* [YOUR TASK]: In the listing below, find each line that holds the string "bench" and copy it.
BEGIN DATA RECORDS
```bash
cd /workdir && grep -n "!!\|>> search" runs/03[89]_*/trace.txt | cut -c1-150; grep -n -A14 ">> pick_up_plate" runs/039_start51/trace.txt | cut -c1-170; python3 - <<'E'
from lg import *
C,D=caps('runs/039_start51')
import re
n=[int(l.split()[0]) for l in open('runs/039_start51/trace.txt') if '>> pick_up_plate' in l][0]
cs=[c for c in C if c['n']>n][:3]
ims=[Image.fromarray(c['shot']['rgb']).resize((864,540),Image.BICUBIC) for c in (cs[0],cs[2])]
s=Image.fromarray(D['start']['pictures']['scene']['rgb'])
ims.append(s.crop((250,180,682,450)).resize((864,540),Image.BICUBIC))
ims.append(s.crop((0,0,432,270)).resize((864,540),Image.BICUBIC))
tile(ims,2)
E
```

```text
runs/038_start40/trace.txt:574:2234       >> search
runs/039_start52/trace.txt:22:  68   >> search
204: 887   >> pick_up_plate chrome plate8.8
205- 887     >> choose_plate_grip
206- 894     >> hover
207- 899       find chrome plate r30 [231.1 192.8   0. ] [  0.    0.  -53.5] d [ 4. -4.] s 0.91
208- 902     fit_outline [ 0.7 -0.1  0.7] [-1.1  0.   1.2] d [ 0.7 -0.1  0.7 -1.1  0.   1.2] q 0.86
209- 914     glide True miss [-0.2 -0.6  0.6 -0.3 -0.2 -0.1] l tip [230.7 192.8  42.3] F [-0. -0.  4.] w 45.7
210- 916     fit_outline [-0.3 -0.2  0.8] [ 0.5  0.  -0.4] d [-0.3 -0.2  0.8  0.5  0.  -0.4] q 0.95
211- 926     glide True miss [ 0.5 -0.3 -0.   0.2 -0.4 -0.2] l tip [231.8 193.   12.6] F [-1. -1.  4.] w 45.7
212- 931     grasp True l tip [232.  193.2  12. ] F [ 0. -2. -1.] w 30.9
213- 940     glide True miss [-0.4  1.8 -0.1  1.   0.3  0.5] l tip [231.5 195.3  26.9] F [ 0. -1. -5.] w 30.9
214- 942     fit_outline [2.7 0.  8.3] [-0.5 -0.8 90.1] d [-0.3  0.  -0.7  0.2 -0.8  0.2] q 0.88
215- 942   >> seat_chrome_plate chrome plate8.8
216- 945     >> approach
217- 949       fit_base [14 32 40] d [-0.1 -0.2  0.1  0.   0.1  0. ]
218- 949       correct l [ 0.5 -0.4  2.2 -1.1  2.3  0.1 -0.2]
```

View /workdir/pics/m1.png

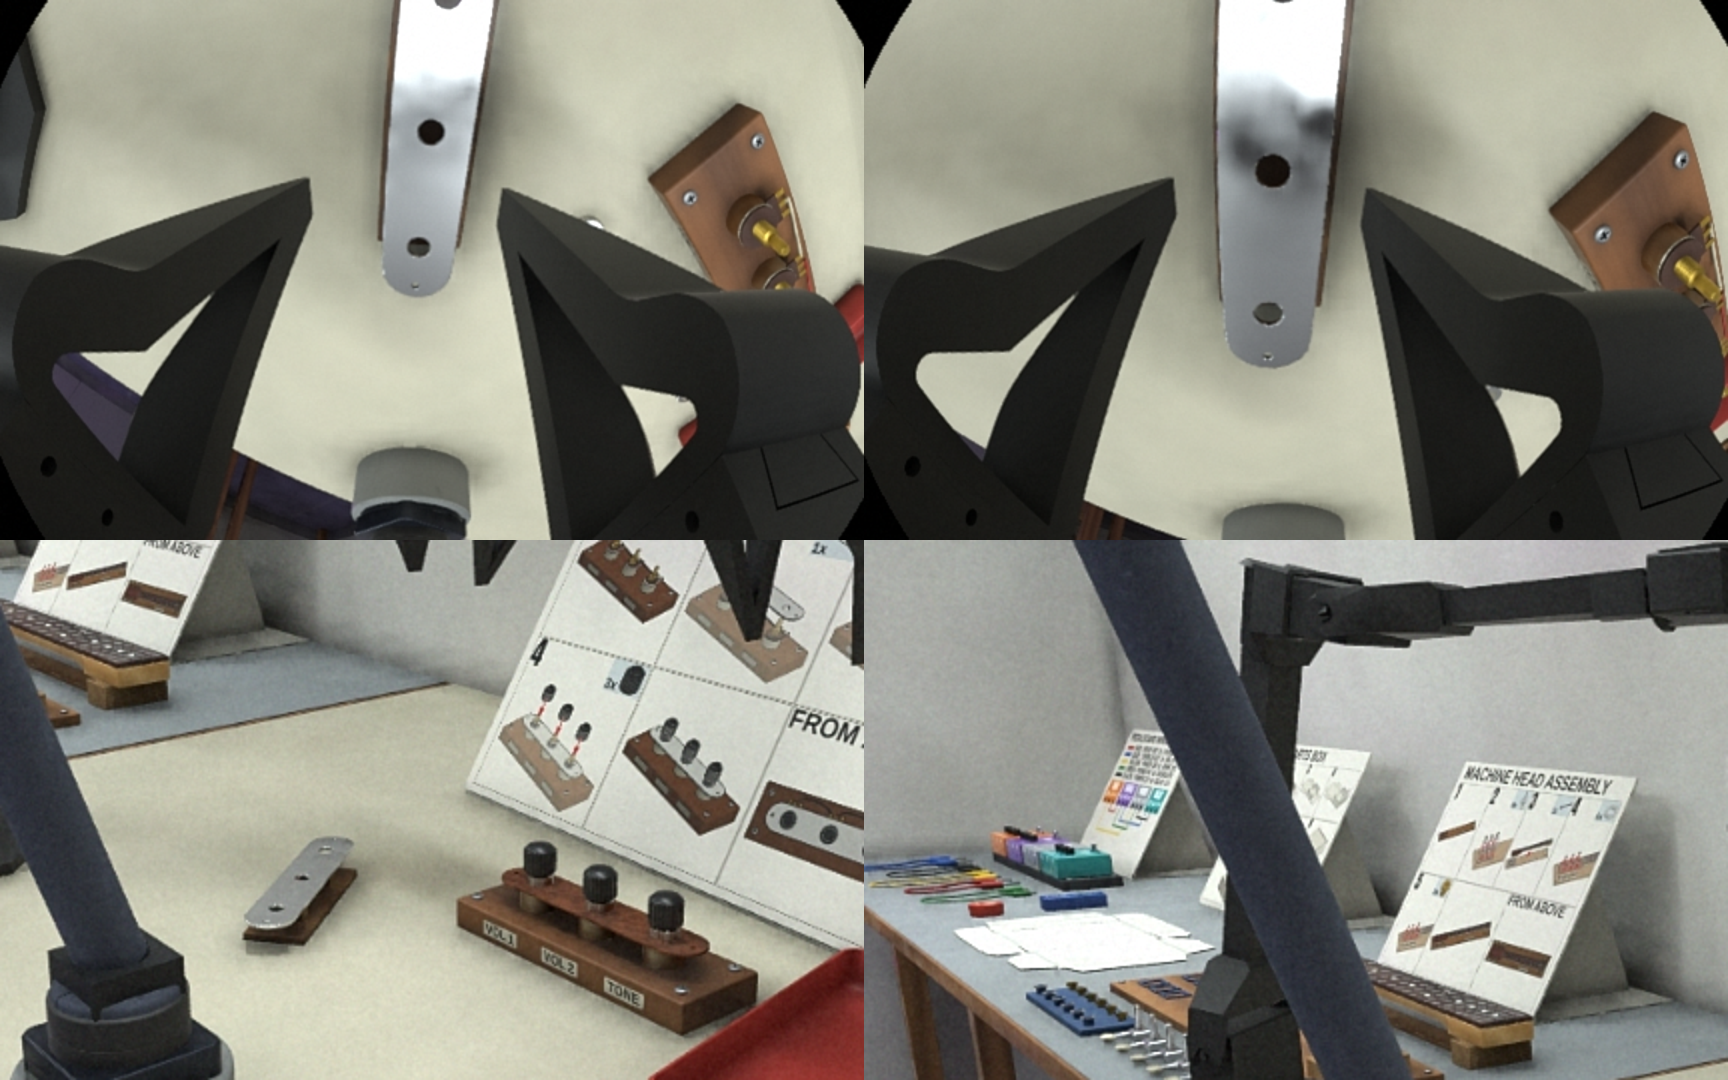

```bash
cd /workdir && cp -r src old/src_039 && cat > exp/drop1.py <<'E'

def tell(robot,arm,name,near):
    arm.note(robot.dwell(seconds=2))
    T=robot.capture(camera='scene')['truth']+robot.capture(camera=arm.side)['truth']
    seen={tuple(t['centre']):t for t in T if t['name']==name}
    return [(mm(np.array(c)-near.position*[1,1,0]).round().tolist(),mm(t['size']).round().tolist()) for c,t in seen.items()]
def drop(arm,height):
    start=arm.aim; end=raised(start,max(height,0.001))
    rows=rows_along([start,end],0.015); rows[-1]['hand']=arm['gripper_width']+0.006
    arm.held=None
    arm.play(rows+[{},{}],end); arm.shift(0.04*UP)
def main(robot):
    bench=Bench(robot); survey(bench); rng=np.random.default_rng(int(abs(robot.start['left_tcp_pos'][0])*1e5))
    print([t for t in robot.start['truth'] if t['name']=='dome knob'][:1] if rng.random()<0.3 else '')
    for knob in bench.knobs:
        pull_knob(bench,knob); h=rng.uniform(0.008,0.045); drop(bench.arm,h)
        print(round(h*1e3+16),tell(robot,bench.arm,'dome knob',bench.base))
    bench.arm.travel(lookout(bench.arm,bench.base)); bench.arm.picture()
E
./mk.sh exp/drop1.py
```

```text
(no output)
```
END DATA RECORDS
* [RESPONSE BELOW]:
    bench=Bench(robot); survey(bench); rng=np.random.default_rng(int(abs(robot.start['left_tcp_pos'][0])*1e5))
    for knob in bench.knobs:
        pull_knob(bench,knob); h=rng.uniform(0.008,0.045); drop(bench.arm,h)
        print(round(h*1e3+16),tell(robot,bench.arm,'dome knob',bench.base))
    bench.arm.travel(lookout(bench.arm,bench.base)); bench.arm.picture()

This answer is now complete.